4° L'importante publication de M. Henri Doniol, Histoire de la participation de la France à l'établissement des États-Unis d'Amérique[1], qui a mis au jour les documents conservés dans les archives des Ministères des Affaires étrangères et de la Marine.

5° L'ouvrage de M. Charlemagne Tower, The marquis de La Fayette in the American Revolution[2], où se trouvent les documents empruntés aux archives des États-Unis.

6° Les Archives nationales, où j'ai consulté les dossiers des assemblées provinciales d'Auvergne et des deux assemblées des notables de 1787 et de 1788, et les documents relatifs au rôle de La Fayette à la tète de la garde nationale parisienne et de l'armée du Centre.

7° Les répertoires de MM. A. Tuetey et Maurice Tourneux, la publication de M. Aulard sur les Jacobins, et le recueil de M. Sigismond Lacroix sur les actes de la Commune de Paris.

 

J'ai aussi compulsé les journaux, les pamphlets, les biographies de La Fayette, notamment la dernière, due à M. A. Bardoux, la vie de la duchesse d'Ayen par sa fille, et celle de la marquise de La Fayette par Mme de Lasteyrie, la biographie du général américain Johann Kalb par M. Friedrich Kapp, le livre du Dr Jules Cloquet, et les collections particulières.

Enfin la bibliographie et l'iconographie n'ont pas été oubliées, et le texte est illustré de six portraits de La Fayette aux périodes principales de sa vie, de reproductions d'estampes et de caricatures, de fac-similé d'autographes, etc.
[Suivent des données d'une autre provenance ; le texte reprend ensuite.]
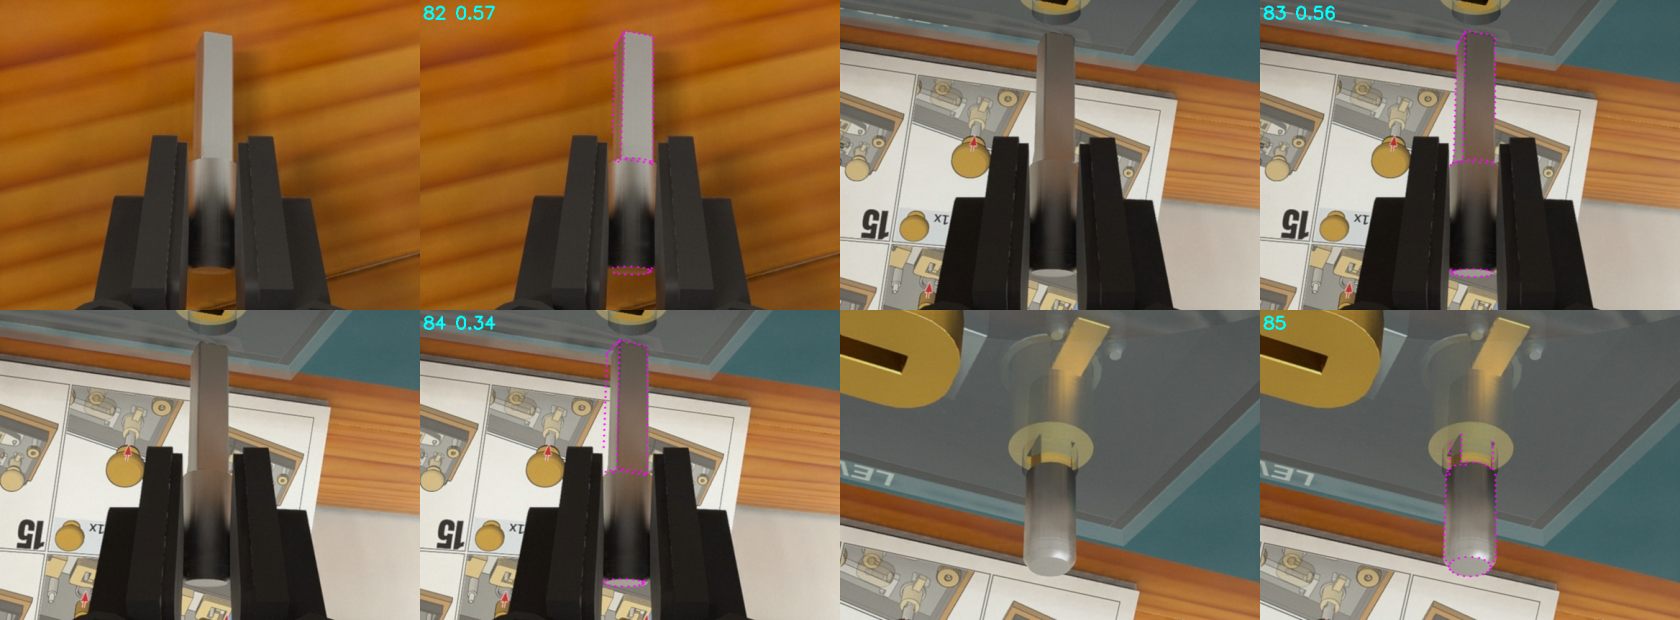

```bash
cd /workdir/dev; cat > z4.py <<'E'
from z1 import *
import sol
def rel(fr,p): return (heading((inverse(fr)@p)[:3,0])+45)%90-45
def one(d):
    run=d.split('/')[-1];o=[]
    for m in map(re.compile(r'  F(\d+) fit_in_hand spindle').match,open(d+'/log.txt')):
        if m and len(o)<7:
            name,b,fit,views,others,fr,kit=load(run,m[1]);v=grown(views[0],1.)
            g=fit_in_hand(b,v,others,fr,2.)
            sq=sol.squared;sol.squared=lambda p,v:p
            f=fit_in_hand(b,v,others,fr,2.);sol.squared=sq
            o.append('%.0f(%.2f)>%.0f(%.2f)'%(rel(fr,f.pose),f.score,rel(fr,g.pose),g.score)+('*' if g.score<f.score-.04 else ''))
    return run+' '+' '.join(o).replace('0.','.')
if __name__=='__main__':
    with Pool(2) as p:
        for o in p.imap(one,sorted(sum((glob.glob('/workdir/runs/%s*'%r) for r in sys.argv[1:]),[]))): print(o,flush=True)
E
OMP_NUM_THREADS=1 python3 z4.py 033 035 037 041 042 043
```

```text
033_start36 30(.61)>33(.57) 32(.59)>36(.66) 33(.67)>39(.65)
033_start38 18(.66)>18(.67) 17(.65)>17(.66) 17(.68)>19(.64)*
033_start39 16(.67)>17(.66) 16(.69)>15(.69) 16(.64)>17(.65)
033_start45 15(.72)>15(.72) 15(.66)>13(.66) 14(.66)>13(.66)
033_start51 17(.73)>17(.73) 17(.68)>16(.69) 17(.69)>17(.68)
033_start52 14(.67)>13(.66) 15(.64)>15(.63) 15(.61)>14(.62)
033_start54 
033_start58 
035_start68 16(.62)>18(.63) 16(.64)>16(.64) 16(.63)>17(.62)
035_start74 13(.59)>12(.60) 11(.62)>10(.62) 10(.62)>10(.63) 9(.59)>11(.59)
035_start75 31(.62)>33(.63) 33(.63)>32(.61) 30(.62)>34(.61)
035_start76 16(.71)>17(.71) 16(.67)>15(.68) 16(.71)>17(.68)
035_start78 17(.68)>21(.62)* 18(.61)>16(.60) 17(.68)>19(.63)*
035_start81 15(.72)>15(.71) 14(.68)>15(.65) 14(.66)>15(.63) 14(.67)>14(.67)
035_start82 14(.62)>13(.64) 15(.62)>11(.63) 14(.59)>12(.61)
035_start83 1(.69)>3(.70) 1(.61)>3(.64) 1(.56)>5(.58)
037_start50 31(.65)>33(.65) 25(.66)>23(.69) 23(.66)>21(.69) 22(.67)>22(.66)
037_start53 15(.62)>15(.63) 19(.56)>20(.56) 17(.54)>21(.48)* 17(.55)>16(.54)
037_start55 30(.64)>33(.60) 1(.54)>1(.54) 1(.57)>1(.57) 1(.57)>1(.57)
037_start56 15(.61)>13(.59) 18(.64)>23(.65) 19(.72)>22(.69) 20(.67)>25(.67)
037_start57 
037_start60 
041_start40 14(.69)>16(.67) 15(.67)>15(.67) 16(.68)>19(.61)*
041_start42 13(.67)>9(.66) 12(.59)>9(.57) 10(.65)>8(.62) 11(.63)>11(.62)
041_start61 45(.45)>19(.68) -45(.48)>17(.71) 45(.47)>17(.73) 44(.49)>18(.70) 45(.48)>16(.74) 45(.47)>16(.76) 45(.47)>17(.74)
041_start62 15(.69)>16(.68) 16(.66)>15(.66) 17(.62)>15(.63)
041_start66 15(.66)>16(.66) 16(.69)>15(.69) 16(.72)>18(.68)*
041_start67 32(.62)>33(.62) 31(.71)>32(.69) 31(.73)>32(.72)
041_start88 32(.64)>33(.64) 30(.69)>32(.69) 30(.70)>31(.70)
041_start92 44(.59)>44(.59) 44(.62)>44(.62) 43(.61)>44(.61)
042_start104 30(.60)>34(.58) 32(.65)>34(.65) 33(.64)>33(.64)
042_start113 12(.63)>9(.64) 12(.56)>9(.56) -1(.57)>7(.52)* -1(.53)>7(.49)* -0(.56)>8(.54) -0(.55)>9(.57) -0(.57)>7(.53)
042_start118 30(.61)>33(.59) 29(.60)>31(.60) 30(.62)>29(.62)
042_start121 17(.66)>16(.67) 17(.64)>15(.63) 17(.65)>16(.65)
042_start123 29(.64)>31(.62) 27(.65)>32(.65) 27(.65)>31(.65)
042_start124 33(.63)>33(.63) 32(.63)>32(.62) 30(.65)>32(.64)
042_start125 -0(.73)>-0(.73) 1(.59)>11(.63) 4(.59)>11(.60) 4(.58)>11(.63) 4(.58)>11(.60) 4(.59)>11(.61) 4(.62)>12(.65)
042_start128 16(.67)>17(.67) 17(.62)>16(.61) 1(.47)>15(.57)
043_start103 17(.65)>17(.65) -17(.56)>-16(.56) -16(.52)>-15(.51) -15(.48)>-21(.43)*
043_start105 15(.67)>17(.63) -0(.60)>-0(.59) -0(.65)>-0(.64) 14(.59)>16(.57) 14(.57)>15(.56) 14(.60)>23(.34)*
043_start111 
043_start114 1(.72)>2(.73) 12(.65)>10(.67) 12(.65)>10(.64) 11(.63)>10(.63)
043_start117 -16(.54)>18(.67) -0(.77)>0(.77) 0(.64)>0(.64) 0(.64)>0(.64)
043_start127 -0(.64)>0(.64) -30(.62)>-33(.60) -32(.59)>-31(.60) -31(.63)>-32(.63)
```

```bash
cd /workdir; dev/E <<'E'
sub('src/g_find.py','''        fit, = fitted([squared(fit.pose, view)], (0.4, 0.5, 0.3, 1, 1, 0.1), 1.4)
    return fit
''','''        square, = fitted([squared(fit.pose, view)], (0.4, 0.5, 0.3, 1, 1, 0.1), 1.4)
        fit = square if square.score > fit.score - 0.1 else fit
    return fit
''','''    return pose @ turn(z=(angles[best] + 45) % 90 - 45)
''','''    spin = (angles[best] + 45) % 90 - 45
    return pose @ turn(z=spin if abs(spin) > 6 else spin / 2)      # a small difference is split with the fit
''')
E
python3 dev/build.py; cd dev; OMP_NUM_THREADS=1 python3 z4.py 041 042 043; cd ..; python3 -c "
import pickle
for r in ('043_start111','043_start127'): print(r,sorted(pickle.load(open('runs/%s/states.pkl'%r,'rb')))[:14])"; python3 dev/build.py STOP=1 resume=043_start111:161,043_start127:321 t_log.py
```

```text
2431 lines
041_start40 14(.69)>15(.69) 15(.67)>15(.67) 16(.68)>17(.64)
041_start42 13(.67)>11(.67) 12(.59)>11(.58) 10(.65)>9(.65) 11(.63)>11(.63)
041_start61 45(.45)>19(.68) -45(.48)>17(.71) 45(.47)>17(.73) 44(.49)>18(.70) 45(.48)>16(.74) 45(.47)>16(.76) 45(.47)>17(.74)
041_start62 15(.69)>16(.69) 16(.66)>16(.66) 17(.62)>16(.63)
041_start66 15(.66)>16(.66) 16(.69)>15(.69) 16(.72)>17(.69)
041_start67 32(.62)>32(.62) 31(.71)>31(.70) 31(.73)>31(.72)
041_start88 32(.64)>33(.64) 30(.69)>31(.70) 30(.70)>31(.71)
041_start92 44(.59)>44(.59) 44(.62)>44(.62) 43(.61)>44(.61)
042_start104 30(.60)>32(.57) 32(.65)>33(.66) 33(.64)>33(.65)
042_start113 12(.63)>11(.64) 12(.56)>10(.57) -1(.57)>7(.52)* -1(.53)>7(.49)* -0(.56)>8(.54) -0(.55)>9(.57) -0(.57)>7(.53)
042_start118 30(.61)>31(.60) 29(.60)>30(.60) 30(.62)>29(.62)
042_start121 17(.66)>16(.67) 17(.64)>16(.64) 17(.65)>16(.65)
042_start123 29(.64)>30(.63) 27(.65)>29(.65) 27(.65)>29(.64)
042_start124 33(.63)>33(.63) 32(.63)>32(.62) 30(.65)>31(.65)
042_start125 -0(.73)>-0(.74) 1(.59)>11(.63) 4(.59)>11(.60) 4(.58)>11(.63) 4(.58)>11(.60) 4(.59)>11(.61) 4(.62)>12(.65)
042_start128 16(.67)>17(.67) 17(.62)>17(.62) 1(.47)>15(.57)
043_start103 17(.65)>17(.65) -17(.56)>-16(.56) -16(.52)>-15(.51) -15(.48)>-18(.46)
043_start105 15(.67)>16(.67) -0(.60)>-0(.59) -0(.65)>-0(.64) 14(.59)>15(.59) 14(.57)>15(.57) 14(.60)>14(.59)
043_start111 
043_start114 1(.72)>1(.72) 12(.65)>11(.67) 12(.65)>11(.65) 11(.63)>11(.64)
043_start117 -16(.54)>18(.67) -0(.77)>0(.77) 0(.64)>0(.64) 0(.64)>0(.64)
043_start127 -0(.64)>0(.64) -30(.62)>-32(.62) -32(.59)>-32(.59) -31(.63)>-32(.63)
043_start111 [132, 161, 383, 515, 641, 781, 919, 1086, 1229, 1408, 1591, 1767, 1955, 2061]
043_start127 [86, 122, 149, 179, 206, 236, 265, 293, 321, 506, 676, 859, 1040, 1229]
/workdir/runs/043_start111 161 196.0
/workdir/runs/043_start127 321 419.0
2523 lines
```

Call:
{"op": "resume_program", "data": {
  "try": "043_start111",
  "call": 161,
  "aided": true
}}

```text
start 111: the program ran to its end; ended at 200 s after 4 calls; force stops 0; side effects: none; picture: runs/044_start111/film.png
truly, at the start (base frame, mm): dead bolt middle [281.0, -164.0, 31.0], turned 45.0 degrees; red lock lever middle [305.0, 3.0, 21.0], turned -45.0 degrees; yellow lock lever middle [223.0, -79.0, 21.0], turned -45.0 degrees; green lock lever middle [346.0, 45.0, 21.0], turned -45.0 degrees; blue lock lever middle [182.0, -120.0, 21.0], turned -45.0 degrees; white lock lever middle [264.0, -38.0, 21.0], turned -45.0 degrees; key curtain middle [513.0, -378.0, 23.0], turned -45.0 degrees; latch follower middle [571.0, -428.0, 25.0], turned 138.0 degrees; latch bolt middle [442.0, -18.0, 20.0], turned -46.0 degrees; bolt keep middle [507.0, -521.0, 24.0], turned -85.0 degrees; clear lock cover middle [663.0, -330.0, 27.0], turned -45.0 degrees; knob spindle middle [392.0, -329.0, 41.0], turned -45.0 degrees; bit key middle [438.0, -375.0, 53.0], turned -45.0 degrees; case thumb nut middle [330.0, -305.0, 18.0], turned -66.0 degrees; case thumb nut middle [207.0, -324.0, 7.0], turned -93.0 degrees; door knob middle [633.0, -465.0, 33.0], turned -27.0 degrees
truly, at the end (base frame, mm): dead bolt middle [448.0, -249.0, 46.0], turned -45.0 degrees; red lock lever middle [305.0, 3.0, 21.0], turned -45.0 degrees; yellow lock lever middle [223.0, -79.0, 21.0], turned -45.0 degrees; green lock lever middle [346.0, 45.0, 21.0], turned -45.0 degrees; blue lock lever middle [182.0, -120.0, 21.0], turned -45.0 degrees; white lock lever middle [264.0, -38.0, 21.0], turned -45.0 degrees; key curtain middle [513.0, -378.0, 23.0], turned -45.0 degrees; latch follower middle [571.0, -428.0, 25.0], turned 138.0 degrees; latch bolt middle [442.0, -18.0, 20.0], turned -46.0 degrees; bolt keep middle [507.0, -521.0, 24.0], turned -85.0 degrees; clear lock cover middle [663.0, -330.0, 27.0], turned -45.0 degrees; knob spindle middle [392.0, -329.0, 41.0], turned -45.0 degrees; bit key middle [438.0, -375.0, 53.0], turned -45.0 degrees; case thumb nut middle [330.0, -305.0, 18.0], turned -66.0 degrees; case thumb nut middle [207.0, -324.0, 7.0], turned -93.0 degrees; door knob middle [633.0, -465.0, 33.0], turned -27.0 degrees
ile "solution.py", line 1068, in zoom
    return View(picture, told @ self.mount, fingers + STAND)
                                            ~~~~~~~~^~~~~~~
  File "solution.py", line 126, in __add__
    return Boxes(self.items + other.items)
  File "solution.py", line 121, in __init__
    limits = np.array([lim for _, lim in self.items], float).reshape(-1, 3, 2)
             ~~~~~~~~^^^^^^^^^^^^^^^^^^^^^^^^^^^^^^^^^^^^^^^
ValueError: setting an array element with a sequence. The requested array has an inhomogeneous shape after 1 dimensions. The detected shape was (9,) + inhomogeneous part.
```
Il convient de signaler le portrait de La Fayette, dessiné par Eugène Devéria après 1830, document inédit, dont je dois l'indication à l'obligeance de mon collègue, M. Henri Bouchot.

Grâce à ces sources, dont plusieurs étaient restées inédites ou n'avaient pas encore été utilisées, j'ai pu constituer une biographie de La Fayette qui permettra au lecteur de suivre pas à pas notre héros dans sa longue et romanesque carrière et de mieux embrasser peut-être les développements d'un esprit assez difficile à pénétrer. Je me suis efforcé d'appliquer à ce sujet moderne les méthodes critiques employées par les médiévistes et que je dois aux précieux enseignements de mes maîtres de l'École des Chartes. Les érudits ont pour mission de frayer la route aux historiens. Que d'erreurs, que d'inexactitudes auraient été épargnées à ceux-ci par des travaux préparatoires, qu'ils n'ont ni le loisir, ni la possibilité d'entreprendre ! Les esprits généralisateurs ont besoin de tels auxiliaires, et c'est une tâche honorable et utile que d'apporter ainsi sa pierre au monument qu'il leur appartient d'édifier. Cette tâche a été le souci et, je peux dire, le charme et la consolation de ma vie. Puisse cet essai être profitable aux historiens et plaire à ceux qui cherchent des faits et non des mots !

 

ÉTIENNE CHARAVAY.

 

 

 



[1] Cet ouvrage, dont la publication commença en 1886, comprend cinq volumes et a obtenu le grand prix Gobert.

[2] Ce livre, publié à Philadelphie en 1891, a deux volumes et n'a pas encore été utilisé par les biographes français.